Either Apple's planning on releasing the Intel Macs with some new kind of DRM not yet seen outside Sony's fever dreams, or they're figuring that moving to Intel just naturally entails a certain amount of piracy, an amount they're willing to deal with. After all, the number of people who are actually willing to build a computer to this article's specifications and install a cracked copy of Marklar has got to be a vanishingly small percentage of Apple's revenue base, right? People who would do this wouldn't have spent money on a Mac in the first place.
I'm leaning toward the latter option here. Apple's got to know that just about any DRM solution they come up with will eventually be cracked. They knew this with iTunes; the DRM for that was cracked early this year. But have we heard hide or hair of that scandal since then? I sure haven't; and I believe that's because they know that even if an iTunes hack gets into the wild, the vast majority of customers will still find it worthwhile to use the Music Store legitimately. It's still the path of least resistance; it's still more attractive to the casual consumer than hacking.
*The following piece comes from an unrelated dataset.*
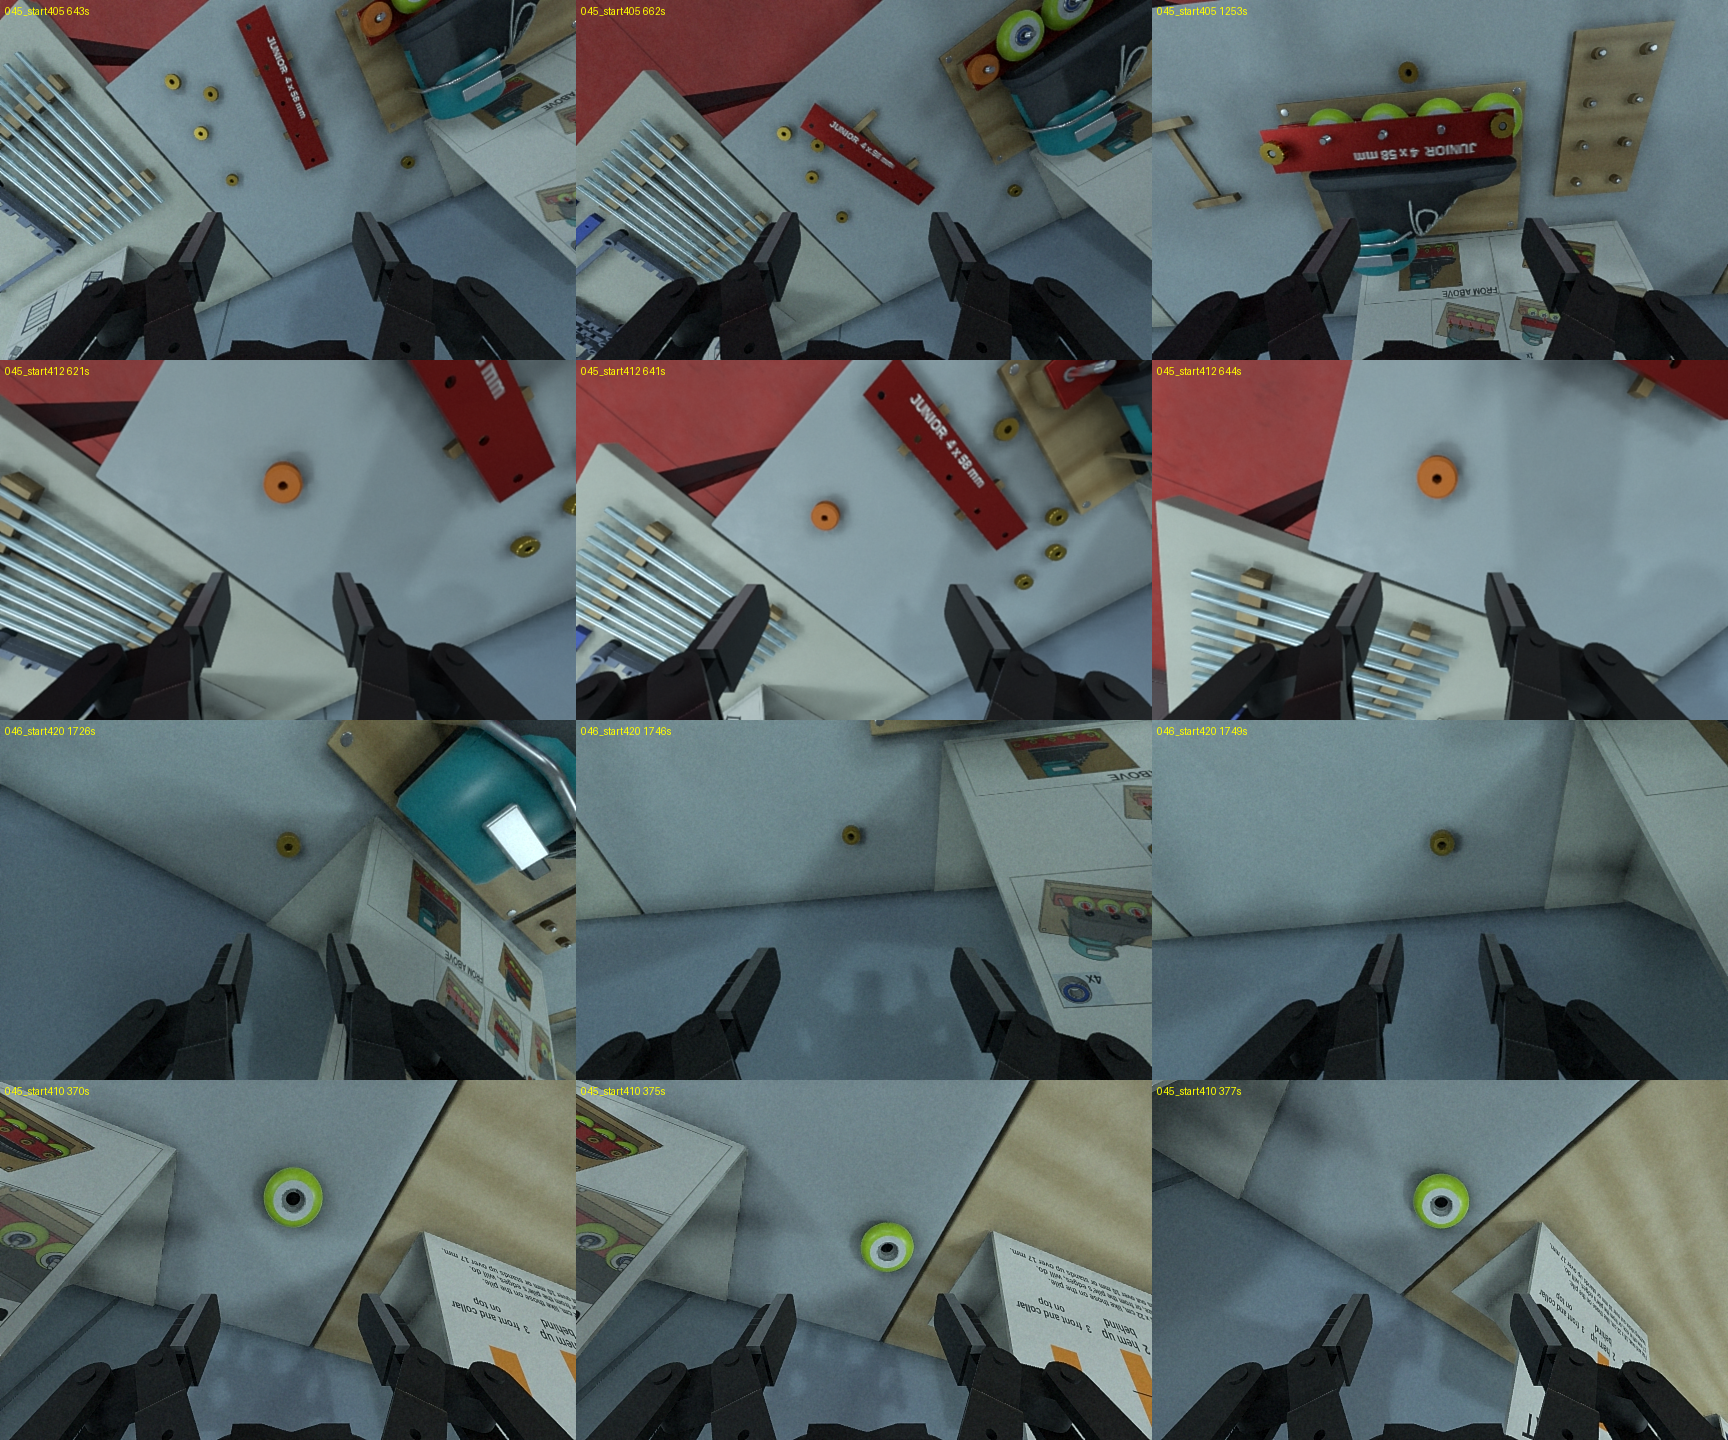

So it'll be with the Intel Macs, or so I hope. These guys understand how file-sharing works; they've got to, from all their iTunes experience, and their demonstrated understanding of how to make a legal download service viable even in a world of ubiquitous P2P apps. They know—and I'm sure they have known all along—that expecting the Intel builds to stay in-bounds forever, under fear of nothing but an NDA, is laughably naïve. They've got to know this will happen to the real thing sooner or later. If you want to fiddle around and get a taste of OS X, sure, you'll probably be able to. But if you want a real Mac, with support and bundled apps and integrated hardware features, you just might think it worth your while to buy one.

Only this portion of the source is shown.